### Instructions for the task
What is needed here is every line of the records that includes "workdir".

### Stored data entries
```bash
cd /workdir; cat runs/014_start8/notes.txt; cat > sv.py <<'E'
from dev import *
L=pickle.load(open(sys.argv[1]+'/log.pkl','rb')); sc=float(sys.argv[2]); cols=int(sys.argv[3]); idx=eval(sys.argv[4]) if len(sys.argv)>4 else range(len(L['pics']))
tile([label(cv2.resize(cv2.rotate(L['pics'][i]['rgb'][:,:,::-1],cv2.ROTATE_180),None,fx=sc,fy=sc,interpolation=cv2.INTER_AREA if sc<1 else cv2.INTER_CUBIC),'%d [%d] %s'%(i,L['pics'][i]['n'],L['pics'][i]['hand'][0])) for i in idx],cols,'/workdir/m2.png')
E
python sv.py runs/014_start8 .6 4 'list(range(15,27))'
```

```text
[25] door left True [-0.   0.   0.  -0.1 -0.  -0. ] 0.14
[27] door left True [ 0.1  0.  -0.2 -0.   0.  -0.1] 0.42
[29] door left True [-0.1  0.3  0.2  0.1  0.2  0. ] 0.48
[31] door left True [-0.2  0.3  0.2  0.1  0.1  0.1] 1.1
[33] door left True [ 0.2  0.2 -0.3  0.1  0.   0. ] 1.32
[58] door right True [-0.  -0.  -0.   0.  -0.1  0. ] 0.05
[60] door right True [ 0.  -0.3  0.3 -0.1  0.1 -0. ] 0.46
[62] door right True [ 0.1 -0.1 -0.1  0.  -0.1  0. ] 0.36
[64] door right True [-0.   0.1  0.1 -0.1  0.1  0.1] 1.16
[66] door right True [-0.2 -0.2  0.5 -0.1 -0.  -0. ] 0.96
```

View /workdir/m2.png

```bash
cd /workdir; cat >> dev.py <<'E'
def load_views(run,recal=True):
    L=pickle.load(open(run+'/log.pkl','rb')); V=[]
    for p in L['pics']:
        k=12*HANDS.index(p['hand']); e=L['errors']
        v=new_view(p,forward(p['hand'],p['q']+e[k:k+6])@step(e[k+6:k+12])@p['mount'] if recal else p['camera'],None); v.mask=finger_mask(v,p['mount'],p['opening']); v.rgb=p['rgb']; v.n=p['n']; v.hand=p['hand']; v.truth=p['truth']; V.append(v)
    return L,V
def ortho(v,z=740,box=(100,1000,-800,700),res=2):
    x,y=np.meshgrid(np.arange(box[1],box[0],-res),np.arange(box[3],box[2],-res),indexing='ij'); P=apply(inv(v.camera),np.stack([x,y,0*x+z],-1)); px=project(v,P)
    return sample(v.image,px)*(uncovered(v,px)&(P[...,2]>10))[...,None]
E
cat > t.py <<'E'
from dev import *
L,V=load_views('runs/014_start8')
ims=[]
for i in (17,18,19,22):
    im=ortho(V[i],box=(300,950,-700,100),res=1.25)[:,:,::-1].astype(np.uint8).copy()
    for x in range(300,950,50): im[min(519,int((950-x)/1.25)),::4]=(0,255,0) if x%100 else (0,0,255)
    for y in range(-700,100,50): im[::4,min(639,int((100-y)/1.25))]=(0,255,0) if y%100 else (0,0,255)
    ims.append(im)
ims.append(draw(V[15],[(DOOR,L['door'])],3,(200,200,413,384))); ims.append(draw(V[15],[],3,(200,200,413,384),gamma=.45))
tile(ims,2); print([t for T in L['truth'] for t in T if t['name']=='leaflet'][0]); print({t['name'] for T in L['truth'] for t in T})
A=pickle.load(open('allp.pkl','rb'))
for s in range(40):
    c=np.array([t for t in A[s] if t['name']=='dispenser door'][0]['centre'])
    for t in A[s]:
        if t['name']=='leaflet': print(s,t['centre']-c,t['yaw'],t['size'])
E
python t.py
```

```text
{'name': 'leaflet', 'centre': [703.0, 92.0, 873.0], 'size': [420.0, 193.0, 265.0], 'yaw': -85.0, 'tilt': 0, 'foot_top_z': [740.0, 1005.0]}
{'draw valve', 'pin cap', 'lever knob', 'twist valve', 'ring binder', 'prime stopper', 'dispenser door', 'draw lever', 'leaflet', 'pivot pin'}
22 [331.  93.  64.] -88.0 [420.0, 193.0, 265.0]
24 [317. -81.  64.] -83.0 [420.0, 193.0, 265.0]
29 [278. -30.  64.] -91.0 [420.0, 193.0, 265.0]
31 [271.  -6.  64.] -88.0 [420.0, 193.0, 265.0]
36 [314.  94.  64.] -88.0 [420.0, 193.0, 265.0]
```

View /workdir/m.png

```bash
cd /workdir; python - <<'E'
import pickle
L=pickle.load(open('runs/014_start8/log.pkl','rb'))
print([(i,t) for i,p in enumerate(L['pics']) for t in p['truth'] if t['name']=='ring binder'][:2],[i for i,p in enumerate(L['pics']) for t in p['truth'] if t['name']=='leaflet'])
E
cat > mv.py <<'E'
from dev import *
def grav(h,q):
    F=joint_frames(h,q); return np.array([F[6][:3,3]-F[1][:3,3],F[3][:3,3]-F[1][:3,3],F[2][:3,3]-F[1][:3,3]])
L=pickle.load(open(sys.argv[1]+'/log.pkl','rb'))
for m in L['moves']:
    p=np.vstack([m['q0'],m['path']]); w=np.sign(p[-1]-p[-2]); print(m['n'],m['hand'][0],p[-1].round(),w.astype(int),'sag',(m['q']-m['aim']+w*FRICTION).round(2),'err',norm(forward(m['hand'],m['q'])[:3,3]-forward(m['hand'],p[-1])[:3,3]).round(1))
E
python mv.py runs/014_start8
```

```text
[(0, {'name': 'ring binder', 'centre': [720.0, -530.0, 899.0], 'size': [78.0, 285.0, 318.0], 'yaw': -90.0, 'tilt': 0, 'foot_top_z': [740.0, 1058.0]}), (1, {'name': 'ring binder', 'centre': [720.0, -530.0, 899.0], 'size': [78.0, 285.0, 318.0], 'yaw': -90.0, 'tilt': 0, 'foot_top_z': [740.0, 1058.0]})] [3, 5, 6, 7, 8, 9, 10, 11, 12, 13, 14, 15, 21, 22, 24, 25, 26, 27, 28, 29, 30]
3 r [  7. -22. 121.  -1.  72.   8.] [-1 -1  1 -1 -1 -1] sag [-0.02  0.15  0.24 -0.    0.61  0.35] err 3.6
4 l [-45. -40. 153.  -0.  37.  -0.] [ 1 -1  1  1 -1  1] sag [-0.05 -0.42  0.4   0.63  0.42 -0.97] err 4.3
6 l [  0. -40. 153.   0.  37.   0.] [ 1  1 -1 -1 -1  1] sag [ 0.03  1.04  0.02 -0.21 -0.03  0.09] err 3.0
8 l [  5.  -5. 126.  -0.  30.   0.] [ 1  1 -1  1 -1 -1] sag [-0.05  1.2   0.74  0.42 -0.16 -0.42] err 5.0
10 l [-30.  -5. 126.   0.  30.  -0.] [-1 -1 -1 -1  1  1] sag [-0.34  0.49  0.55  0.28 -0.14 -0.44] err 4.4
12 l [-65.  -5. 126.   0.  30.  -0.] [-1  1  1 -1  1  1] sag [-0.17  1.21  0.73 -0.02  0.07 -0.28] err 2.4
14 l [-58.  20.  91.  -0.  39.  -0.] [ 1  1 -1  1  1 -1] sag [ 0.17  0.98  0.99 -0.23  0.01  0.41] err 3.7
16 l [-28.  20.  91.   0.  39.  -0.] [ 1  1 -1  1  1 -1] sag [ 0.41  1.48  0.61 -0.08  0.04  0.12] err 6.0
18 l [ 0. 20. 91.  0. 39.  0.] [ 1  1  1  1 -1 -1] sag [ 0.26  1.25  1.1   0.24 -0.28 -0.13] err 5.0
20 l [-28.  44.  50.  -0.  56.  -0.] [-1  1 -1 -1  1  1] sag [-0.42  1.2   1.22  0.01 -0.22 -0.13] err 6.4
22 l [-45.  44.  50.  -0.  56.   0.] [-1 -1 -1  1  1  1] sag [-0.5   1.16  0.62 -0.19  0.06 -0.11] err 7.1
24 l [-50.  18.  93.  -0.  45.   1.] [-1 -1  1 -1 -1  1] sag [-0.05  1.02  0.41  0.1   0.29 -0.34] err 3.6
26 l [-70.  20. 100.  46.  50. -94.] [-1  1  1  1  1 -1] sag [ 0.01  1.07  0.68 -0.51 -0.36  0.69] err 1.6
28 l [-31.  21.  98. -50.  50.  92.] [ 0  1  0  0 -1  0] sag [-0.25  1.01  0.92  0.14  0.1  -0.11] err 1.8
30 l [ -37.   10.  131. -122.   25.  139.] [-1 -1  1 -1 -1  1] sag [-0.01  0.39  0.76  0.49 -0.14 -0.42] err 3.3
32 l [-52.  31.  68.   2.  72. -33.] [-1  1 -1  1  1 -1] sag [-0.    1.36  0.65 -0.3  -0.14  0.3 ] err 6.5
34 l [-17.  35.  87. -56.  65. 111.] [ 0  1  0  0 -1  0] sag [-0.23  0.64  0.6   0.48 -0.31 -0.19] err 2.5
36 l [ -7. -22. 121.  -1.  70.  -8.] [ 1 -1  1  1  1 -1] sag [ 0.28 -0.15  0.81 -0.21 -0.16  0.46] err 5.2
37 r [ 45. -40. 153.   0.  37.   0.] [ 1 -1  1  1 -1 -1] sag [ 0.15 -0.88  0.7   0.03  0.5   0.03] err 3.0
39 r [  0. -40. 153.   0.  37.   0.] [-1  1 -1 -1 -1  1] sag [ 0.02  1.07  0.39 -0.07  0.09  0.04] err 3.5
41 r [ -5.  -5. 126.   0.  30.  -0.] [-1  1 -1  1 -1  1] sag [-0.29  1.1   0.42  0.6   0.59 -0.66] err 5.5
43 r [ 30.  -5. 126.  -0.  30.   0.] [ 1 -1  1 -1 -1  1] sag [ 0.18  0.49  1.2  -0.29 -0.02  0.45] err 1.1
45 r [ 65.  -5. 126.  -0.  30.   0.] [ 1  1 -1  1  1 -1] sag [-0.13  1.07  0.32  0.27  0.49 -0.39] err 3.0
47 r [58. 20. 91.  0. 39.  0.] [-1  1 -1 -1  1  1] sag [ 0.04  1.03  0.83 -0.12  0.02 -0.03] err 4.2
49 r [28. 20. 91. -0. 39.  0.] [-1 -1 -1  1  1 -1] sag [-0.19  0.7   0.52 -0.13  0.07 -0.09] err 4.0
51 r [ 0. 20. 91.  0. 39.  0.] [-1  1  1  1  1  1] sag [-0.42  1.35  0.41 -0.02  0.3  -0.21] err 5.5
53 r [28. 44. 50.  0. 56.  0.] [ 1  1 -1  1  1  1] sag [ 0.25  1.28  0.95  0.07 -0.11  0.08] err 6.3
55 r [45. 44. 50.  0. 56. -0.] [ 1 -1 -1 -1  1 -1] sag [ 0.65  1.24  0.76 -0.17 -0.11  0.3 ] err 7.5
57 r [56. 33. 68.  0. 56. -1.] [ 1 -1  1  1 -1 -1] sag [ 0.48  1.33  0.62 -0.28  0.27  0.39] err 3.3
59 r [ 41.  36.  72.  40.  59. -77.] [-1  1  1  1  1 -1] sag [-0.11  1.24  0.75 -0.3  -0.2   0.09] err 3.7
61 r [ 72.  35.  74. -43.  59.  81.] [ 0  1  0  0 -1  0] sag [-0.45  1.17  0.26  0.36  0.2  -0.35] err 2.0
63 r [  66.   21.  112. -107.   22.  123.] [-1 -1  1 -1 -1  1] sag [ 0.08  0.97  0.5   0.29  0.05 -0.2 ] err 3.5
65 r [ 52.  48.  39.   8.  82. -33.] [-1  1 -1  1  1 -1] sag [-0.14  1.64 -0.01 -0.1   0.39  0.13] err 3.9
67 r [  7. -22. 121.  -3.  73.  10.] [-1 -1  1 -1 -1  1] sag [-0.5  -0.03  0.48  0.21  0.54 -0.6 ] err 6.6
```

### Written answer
cd /workdir; cat runs/014_start8/notes.txt; cat > sv.py <<'E'
tile([label(cv2.resize(cv2.rotate(L['pics'][i]['rgb'][:,:,::-1],cv2.ROTATE_180),None,fx=sc,fy=sc,interpolation=cv2.INTER_AREA if sc<1 else cv2.INTER_CUBIC),'%d [%d] %s'%(i,L['pics'][i]['n'],L['pics'][i]['hand'][0])) for i in idx],cols,'/workdir/m2.png')
View /workdir/m2.png
cd /workdir; cat >> dev.py <<'E'
View /workdir/m.png
cd /workdir; python - <<'E'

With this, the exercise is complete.